Yesterday I soft launched launched ColdCopy, a cold email generator. But I kept getting stuck on one question: "Should this email be more direct or more friendly?"
That's when I realized - why not generate both and let the user decide?
The Problem
Cold emails are tricky. The same message can work completely differently depending on tone:
Too formal = sounds robotic
Too casual = unprofessional
Too direct = aggressive
Instead of guessing, what if users could see all approaches side-by-side?
The Implementation
Before: One API call, one result
const response = await openai.chat.completions.create({
model: "gpt-4",
messages: [{ role: "user", content: prompt }]
});
After: Three API calls, three variations
const tones = ["Professional", "Friendly", "Direct"];
const promises = tones.map(tone =>
openai.chat.completions.create({
model: "gpt-4",
messages: [{ role: "user", content: getPromptForTone(tone, formData) }]
})
);
const results = await Promise.all(promises);
The UI Challenge
Displaying three emails clearly without overwhelming users:
Responsive grid layout (3 columns on desktop, stacked on mobile)

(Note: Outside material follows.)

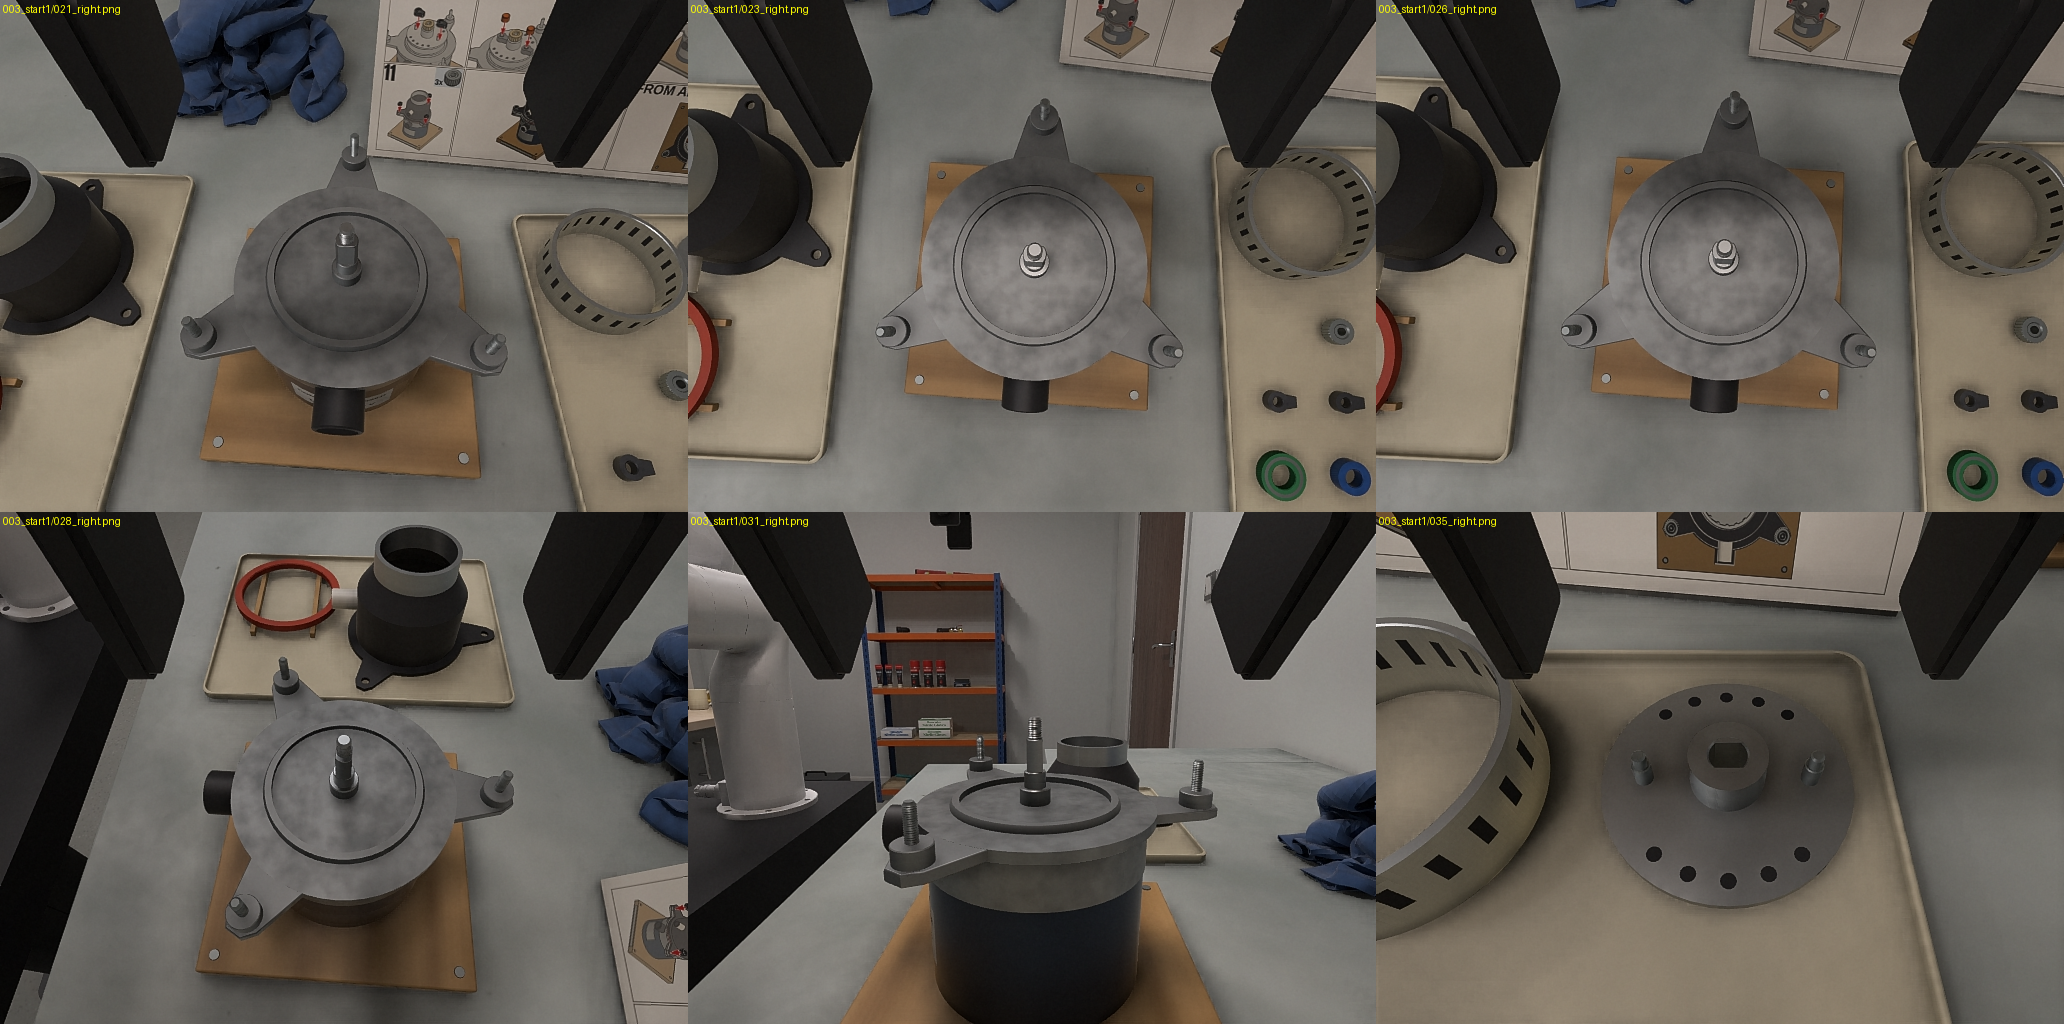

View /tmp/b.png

Clear labels for each tone
Individual copy buttons for each version
Same glassmorphism styling as the main form
Early Results
Users are actually using it! People seem to like comparing options rather than wondering "what if I tried a different approach?"
The conversion rate stayed strong (27% of visitors actually try the tool), which suggests the extra complexity isn't scaring people away.
What I Learned
Prompt engineering for tone is harder than expected
Users want options, not just "one size fits all"
Sometimes the obvious feature is the right feature
Check it out: coldcopy.xyz
What do you think - is A/B testing for AI-generated content useful, or just feature bloat?
Top comments (2)
Giving users real choice over tone is huge for trust - makes it feel less like a black box. Are you tracking which style wins per use case, or planning to surface data to help users pick smarter?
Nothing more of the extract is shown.